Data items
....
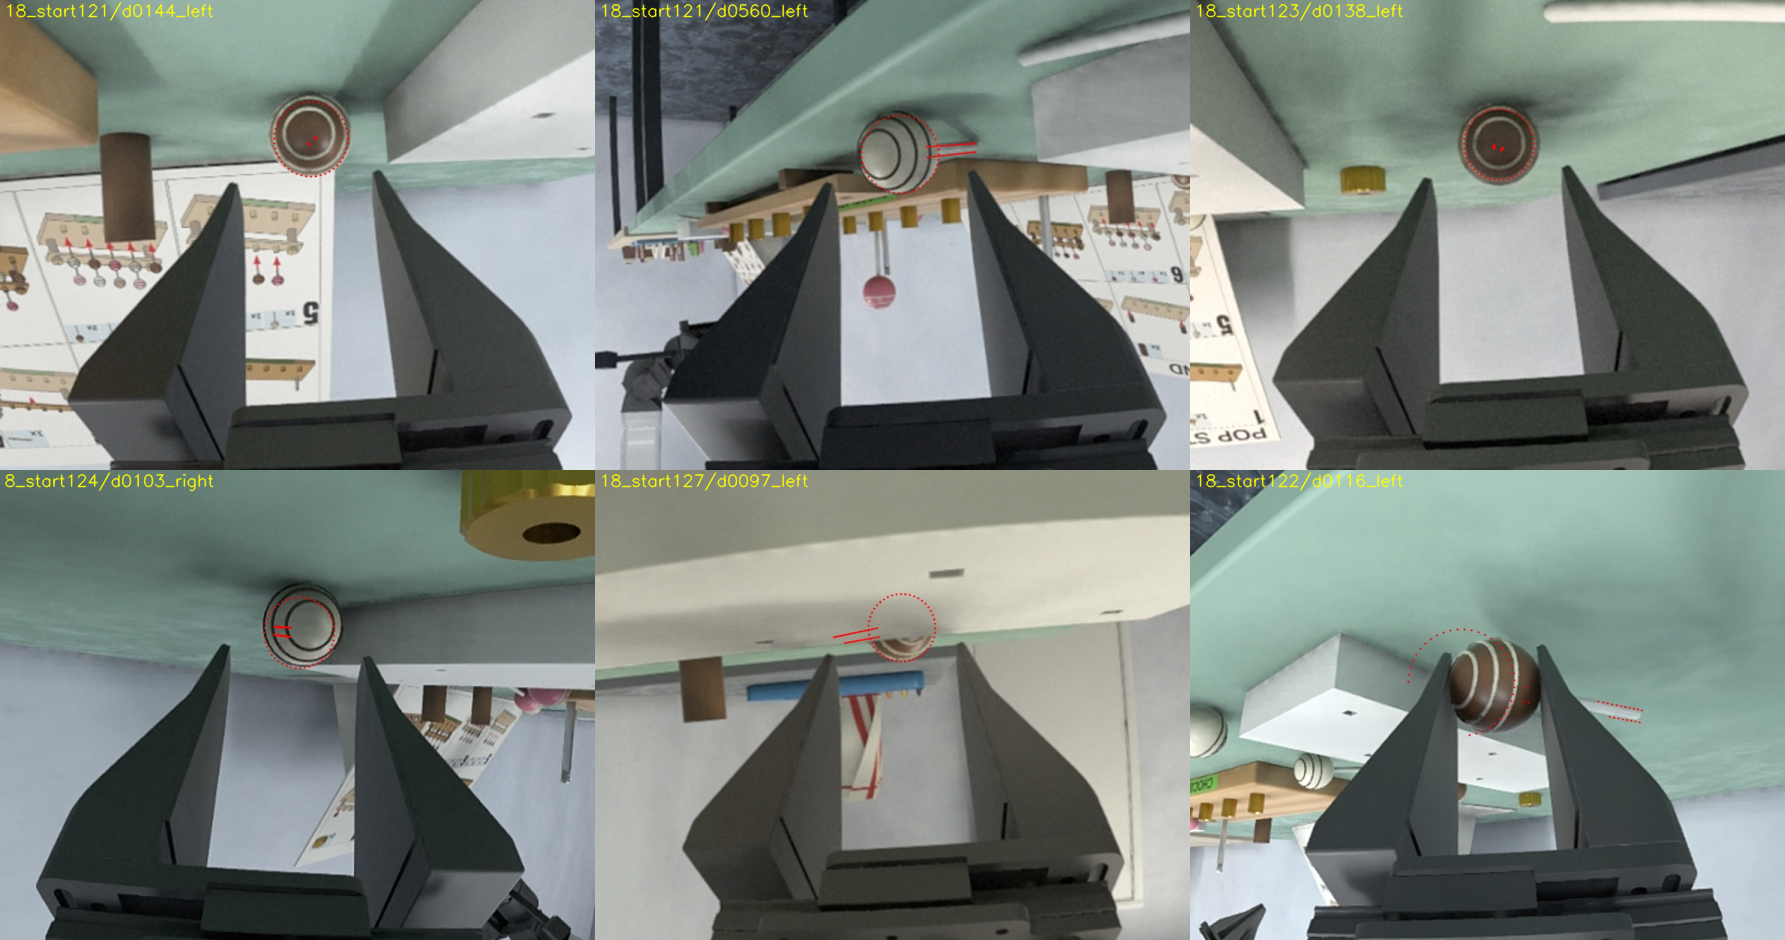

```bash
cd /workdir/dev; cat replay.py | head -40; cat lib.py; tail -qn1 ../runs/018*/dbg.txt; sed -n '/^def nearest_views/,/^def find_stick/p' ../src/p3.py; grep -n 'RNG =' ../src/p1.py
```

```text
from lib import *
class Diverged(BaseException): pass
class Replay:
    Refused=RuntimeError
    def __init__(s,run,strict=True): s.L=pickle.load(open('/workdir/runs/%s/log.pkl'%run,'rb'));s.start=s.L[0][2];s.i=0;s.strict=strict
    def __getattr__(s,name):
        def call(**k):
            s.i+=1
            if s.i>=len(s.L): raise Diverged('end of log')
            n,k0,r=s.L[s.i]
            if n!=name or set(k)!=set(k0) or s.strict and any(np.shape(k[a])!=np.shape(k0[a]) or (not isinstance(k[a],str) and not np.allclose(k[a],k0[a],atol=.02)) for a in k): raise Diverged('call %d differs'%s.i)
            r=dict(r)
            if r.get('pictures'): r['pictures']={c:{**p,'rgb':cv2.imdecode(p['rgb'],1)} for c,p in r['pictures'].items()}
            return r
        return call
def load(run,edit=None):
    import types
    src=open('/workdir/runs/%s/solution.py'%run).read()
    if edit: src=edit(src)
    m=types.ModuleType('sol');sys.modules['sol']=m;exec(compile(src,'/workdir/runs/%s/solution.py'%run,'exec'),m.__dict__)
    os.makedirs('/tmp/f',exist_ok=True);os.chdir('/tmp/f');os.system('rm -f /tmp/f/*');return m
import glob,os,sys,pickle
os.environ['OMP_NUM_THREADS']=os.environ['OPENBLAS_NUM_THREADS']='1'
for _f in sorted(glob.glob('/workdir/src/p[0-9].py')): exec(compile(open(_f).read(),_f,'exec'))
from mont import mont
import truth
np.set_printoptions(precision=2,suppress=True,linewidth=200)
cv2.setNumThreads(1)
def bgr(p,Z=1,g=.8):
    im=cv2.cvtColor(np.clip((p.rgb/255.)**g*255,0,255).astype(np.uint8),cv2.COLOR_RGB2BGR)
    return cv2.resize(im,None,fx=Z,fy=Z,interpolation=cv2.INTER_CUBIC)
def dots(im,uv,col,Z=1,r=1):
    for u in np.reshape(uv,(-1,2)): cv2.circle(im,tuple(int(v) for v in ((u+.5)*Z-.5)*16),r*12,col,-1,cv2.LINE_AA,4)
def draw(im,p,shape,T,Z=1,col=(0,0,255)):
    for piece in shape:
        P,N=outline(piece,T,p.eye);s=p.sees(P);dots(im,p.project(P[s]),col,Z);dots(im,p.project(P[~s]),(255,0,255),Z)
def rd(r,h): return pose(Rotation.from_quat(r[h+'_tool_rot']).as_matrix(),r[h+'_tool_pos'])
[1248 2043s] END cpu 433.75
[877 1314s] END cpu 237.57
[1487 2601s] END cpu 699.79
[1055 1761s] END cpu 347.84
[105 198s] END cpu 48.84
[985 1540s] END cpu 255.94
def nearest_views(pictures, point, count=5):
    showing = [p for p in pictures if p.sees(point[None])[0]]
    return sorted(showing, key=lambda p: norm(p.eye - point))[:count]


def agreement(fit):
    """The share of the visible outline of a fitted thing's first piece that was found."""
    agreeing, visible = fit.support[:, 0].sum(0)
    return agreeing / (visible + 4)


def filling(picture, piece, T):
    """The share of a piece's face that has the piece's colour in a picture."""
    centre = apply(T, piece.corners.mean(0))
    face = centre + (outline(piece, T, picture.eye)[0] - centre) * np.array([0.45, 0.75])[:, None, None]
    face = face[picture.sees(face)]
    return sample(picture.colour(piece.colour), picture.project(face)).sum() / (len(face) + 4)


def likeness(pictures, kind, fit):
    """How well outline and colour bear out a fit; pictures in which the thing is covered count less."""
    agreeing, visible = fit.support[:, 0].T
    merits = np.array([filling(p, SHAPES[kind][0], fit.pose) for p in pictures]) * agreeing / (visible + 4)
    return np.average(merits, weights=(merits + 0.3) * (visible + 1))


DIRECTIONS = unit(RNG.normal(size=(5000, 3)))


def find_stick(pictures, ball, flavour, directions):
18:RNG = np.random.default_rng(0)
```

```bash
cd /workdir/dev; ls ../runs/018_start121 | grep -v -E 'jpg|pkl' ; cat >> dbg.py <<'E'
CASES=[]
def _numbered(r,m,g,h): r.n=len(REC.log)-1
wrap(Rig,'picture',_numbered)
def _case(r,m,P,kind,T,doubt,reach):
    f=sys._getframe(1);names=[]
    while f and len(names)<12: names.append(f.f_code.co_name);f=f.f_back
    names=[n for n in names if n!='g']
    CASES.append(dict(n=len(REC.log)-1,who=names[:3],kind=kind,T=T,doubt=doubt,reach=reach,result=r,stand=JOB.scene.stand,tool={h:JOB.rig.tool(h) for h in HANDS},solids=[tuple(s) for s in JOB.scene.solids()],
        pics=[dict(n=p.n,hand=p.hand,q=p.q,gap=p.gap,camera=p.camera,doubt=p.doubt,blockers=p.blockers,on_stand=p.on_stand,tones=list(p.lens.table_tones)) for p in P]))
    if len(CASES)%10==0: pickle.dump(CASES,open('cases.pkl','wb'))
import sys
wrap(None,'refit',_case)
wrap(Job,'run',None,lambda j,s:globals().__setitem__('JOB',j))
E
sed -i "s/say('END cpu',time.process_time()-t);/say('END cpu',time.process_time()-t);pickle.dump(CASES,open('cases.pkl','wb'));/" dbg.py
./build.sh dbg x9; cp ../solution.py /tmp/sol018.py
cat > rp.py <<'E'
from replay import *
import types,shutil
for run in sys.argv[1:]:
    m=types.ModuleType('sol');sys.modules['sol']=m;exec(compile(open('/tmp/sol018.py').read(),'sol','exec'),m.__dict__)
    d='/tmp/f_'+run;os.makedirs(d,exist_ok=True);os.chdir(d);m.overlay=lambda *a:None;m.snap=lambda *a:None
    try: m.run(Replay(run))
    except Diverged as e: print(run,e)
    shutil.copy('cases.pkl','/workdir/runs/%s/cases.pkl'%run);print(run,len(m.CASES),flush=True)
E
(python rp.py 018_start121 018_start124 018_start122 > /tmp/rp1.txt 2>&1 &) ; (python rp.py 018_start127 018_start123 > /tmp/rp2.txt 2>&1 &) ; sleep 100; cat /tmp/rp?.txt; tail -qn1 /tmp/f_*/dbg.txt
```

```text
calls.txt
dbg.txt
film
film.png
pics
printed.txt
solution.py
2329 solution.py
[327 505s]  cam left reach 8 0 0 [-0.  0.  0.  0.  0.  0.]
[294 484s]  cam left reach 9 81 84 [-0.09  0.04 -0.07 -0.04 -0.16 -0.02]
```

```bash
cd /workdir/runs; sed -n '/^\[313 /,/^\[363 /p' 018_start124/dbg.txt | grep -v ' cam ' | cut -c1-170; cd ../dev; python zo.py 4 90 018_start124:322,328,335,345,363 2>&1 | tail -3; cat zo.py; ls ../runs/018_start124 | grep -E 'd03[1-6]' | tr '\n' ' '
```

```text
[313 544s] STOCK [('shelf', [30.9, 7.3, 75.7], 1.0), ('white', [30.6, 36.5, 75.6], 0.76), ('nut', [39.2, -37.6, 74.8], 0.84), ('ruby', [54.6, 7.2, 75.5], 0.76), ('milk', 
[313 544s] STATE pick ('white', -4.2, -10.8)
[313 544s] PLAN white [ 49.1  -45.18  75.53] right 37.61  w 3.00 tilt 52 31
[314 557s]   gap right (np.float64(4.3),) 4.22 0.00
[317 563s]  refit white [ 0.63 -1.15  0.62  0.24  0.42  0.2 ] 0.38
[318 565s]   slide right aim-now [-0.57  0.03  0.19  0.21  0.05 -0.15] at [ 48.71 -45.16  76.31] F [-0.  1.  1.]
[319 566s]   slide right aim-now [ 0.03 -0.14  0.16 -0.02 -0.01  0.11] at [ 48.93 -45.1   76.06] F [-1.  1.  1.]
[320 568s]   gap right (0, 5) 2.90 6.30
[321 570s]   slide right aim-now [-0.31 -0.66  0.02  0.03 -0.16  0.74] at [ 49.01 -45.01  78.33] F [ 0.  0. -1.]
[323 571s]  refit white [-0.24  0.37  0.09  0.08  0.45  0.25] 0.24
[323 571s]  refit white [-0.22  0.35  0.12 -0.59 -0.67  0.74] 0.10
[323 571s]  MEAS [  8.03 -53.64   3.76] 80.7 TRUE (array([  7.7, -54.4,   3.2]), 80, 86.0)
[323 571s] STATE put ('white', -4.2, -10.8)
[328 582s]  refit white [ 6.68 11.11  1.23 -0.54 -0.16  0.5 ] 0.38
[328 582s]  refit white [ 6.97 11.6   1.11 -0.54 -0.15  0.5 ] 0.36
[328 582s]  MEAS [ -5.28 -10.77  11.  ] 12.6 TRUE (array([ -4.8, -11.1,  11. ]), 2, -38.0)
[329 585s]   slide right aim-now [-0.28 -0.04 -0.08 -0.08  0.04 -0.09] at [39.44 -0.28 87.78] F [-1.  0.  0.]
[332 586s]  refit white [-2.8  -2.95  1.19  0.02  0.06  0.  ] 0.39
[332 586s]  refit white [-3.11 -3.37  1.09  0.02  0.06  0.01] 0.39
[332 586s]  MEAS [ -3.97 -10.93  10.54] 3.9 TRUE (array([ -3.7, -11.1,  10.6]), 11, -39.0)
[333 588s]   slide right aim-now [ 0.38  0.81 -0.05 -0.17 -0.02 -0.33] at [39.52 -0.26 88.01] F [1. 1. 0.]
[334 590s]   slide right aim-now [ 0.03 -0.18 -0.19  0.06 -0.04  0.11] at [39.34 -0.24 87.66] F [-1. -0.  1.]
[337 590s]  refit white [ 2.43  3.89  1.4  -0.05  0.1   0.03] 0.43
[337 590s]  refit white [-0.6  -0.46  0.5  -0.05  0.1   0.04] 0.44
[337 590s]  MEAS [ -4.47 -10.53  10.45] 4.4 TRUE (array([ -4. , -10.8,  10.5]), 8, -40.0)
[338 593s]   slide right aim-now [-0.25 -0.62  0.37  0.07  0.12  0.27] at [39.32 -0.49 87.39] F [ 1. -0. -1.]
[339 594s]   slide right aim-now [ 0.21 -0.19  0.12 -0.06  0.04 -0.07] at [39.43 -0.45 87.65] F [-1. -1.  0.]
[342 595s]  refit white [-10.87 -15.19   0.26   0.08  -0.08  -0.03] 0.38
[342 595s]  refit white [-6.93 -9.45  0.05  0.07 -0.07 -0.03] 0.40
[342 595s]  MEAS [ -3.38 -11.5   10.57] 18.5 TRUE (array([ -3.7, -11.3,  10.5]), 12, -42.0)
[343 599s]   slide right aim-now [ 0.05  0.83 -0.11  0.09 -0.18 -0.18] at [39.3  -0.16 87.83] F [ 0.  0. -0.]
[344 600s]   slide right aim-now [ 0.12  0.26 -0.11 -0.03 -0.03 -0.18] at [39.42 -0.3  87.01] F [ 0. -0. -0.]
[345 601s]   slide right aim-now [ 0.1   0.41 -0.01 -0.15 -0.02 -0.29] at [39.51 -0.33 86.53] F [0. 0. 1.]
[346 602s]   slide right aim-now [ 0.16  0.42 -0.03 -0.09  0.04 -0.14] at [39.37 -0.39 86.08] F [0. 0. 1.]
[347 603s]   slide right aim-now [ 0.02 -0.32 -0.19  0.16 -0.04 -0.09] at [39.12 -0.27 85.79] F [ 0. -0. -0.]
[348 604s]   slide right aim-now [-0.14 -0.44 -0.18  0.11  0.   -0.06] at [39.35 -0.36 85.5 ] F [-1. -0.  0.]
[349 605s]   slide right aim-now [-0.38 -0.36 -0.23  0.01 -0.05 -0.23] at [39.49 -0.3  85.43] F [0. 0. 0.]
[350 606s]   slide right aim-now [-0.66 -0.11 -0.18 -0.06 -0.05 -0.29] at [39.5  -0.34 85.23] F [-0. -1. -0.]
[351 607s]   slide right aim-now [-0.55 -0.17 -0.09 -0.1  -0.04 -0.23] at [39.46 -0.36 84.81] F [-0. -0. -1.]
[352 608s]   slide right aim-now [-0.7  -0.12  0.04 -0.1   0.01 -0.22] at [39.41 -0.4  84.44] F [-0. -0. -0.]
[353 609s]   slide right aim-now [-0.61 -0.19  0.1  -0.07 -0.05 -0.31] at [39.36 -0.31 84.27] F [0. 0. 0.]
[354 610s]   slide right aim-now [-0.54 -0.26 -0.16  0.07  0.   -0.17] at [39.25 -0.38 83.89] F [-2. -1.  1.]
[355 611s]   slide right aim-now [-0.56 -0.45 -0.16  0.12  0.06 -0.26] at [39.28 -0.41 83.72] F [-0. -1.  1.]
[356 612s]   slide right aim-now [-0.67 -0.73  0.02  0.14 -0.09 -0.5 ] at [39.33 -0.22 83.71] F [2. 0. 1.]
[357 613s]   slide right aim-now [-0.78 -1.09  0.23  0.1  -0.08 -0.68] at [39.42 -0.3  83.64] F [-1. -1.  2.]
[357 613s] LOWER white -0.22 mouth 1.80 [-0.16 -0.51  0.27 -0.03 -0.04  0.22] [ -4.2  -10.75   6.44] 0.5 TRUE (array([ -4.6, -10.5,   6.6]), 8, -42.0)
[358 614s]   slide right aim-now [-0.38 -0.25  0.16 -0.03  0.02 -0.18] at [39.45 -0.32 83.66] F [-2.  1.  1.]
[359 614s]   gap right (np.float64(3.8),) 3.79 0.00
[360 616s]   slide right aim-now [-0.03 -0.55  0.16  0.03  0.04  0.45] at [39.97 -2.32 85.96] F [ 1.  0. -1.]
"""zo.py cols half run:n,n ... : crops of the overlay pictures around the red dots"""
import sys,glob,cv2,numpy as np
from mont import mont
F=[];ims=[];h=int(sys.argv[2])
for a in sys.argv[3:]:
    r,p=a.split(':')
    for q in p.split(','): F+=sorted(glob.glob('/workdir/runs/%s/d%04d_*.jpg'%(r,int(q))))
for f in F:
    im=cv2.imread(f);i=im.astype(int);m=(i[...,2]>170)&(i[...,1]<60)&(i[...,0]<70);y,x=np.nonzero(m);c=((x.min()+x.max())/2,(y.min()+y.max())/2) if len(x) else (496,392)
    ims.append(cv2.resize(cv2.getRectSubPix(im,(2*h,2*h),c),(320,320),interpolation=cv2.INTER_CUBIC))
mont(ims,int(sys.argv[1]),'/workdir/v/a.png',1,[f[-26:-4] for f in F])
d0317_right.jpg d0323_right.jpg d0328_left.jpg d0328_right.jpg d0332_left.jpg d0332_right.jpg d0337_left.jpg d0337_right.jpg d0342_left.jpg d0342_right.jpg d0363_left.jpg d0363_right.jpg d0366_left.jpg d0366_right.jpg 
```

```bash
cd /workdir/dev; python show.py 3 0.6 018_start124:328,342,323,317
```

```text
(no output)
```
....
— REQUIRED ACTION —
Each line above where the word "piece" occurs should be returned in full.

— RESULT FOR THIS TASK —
    for piece in shape:
        P,N=outline(piece,T,p.eye);s=p.sees(P);dots(im,p.project(P[s]),col,Z);dots(im,p.project(P[~s]),(255,0,255),Z)
    """The share of the visible outline of a fitted thing's first piece that was found."""
def filling(picture, piece, T):
    """The share of a piece's face that has the piece's colour in a picture."""
    centre = apply(T, piece.corners.mean(0))
    face = centre + (outline(piece, T, picture.eye)[0] - centre) * np.array([0.45, 0.75])[:, None, None]
    return sample(picture.colour(piece.colour), picture.project(face)).sum() / (len(face) + 4)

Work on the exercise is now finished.